As a researcher who conducts patient satisfaction surveys, I read Janet Adamy’s October 14 Wall Street Journal article on hospital payments and patient satisfaction scores with keen interest. The article left me ambivalent regarding how patient satisfaction surveys are being used to reward–and punish–hospitals.

As a patient survey research practitioner I was first I thrilled to learn that the U.S. government is taking the results of patient satisfaction results seriously, and using them to make decisions that will impact the future of hospitals. Hospitals now receive payments based on a combination of a) hospital performance across a dozen procedural metrics, and b) hospital scores on a U.S. government 27-item patient satisfaction survey. Each hospital receives a score–weighted 70% based on the procedural metrics and 30% based on the patient satisfaction scores. There’s about $1 billion at stake here for U.S. hospitals.

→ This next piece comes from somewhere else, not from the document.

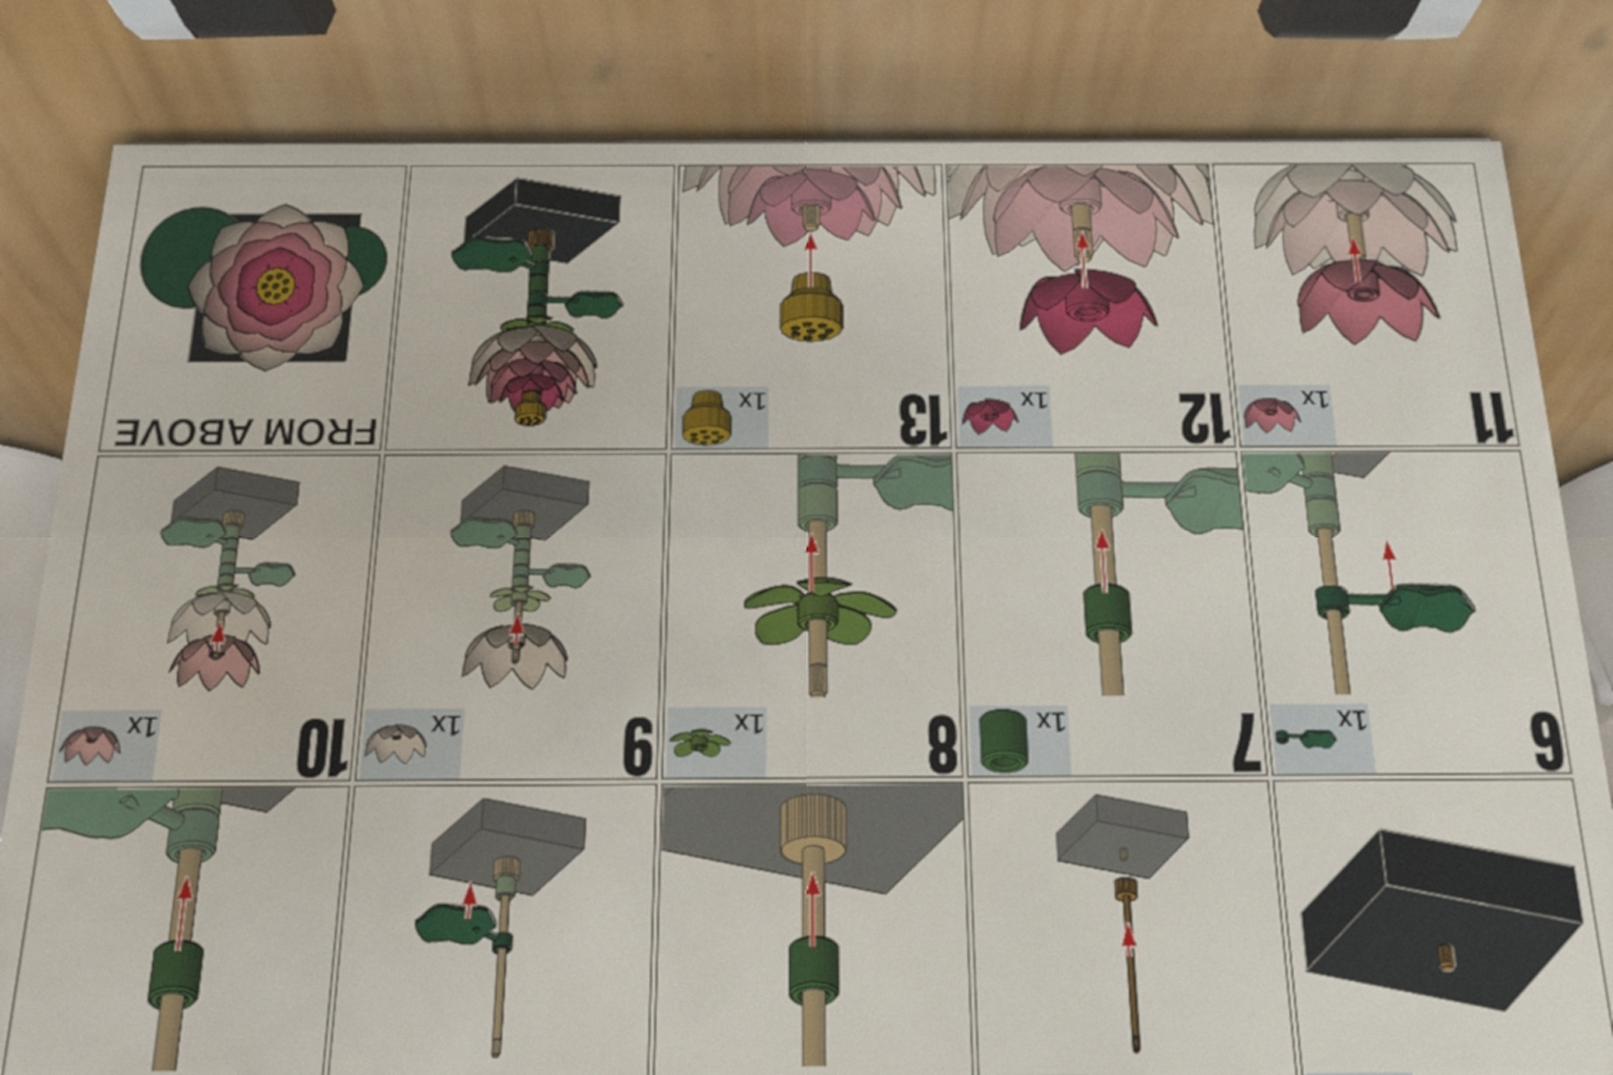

This seems like a great example of the triumph and continued relevance of the survey. In research circles, the survey has been getting beaten up pretty bad these days. Many argue that basing decisions on answers to surveys is misguided and lacks strategic vision. However, here is a case where survey respondents’ check marks have implications for who which hospitals will get more funding and which will get less.

Predictably, many healthcare professionals working in hospitals are not exactly thrilled about the new ‘payment based on survey score’ regime. They note, quite rightly, that there are many things that reduce patient satisfaction that hospitals can’t control. And some feel that they will be unfairly punished based on the types of patients that they end up treating. For example, some hospitals with chronically busy emergency departments will no doubt get the short end of the stick even though they really don’t have much control over the cases coming in the door.

Also, and again predictably, some hospitals are looking for quick ways to earn higher patient scores. As much as I like to see survey research used for decision-making, some of the consequences of this scheme are leading to patient ‘improvements’ that likely have little to do with patient outcomes that really matter.

For example, after getting docked funding based on low patient satisfaction scores, one hospital upgraded patient rooms with flat-panel televisions; another installed mini waterfalls in patient rooms; and another introduced daily newspaper delivery. Some hospitals are expanding their menus to include upscale cuisine and expanding their cable TV channel line-up and sports network choices. (Note that the latter has a side benefit for hospital staff workload. Evidently, patient pain complaints and requests go down during the period in which NFL games are broadcast on Sunday).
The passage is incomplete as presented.